Microcins are a family of low-molecular weight bacteriocins produced and secreted by Gram-negative bacteria. This review is focused on microcin E492, a pore-forming bacteriocin produced by Klebsiella pneumoniae RYC492 that exerts its antibacterial action on related strains. The steps necessary for the production of active microcin E492 involve post-translational modification with a catechol-type siderophore at the C-terminal and proteolytic processing during export to the extracellular space. This bacteriocin has a modular structure, with a toxic domain at the N-terminal and an uptake domain at the C-terminal of the mature protein.
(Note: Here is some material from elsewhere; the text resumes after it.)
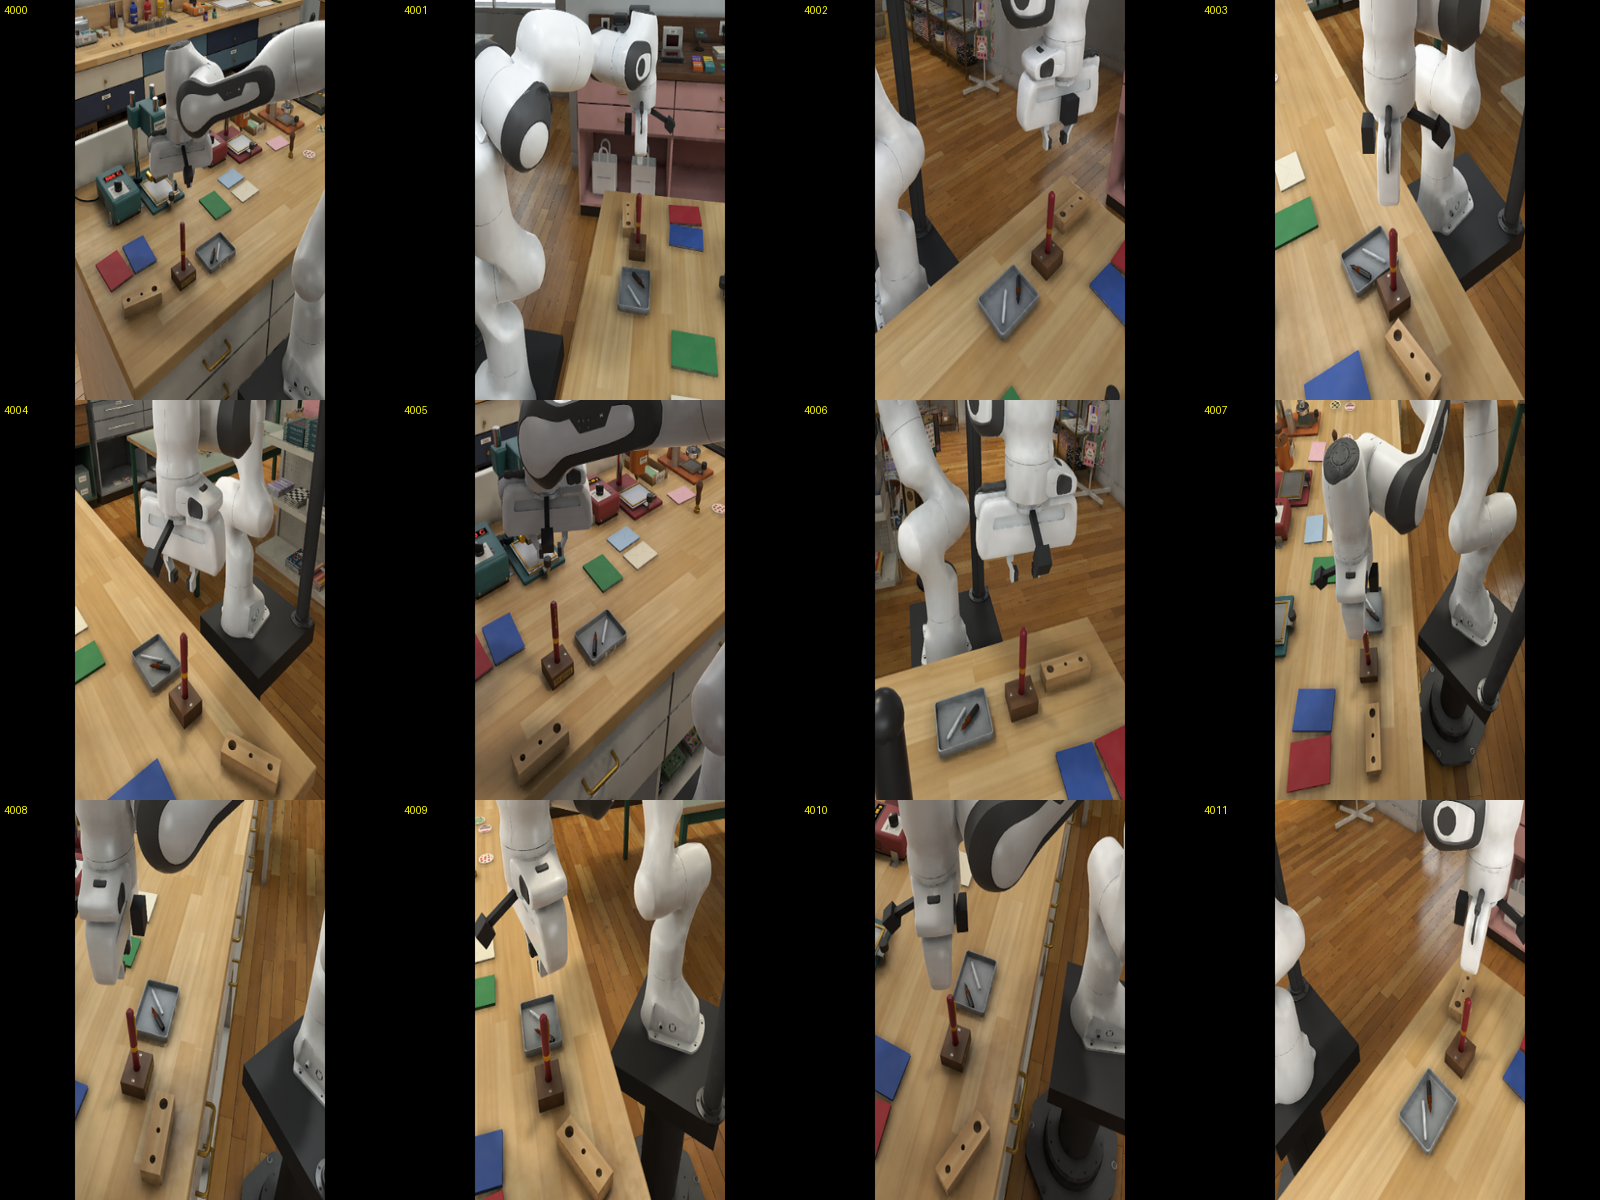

The mechanism by which the C-terminal of microcin E492 is recognized by catecholate siderophore receptors is called the “Trojan horse” strategy, because the C-terminal structure mimics essential bacterial elements, which are recognized by the respective receptors and translocated across the outer membrane to exert antibacterial action. The C-terminal uptake module can be exchanged and used with other toxic domains. Microcin E492 also has a cytotoxic effect on malignant human cell lines. The cytotoxic mechanism is through apoptosis, a desired mechanism for cancer therapy. The ability of microcin E492 to form amyloid-like fibrils constitutes a property that can be exploited in the formulation of this bacteriocin as an antitumoral agent, because these fibrils can behave as stable depots to ensure the sustained release of a biologically active molecule. Alternatively, live bacteria can be used as a continuous source of microcin E492 production in specific tumors.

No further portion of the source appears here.